Magnetic Induction in Europa’s Ocean

The Galileo mission discovered a distorted magnetic field around Jupiter’s moon Europa that is best explained by induction in a subsurface ocean. NASA’s Europa Clipper mission will revisit the moon and measure the field with much higher precision. The data should yield field models with an error of about one nano Tesla (nT). We explore whether this is precise enough for detecting any induction due to zonal flows or the effects of conductivity variations caused by salinity gradients. Our tools comprise analytical solutions, the Matlab code SVzon, and the MHD code MagIC. Unfortunately, we find that both zonal winds and salinity gradients likely have signals well below the expected error level. For example, assuming an electrical conductivity of 10 S/m, flows with peak velocities of about 10 m/s are required to reach the one nT level, which seems excessively fast.
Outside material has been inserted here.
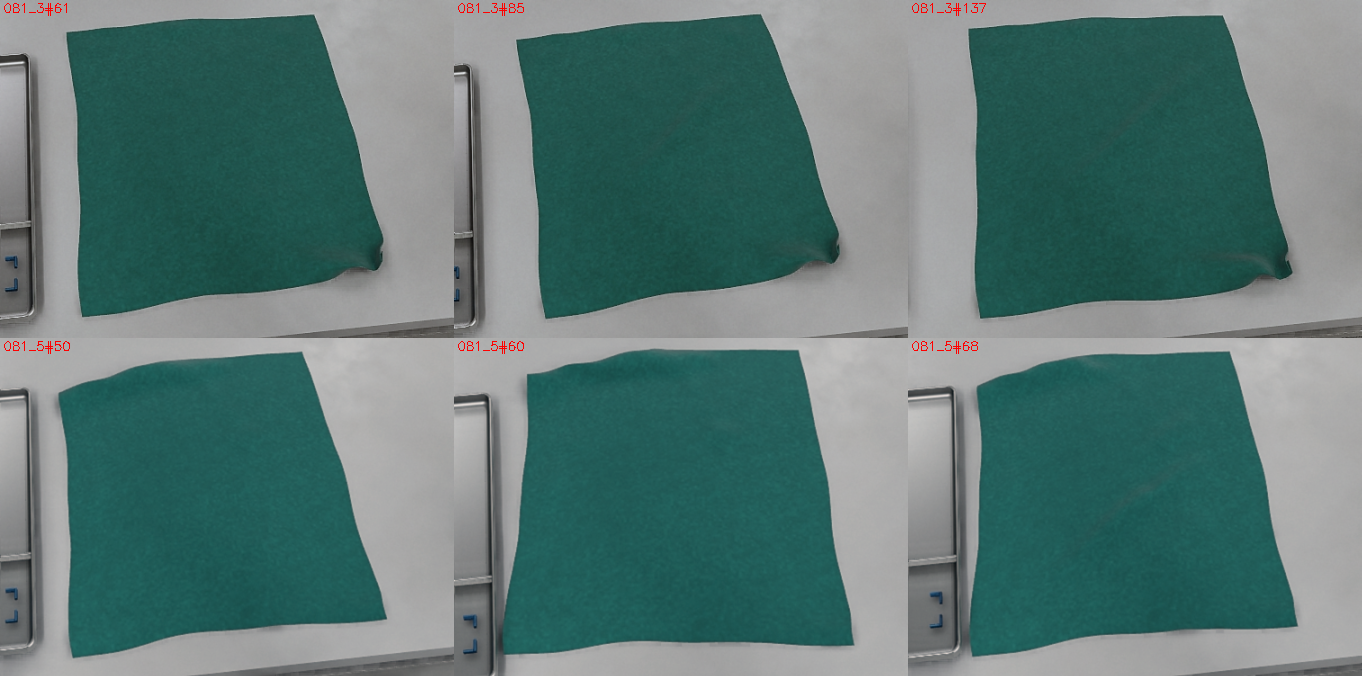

We also explore the flows driven by the induction process itself via Lorentz forces. These flows are dominated by geostrophic zonal winds that are reminiscent of the Reynolds-stress driven winds observed in Jupiter’s or Saturn’s cloud decks. Balancing the Lorentz force with viscous drag indicates that these induction-driven flows in Europa’s ocean would remain very slow with velocities below 10^-5 m/sec. This is orders of magnitude slower than any convective driven flows.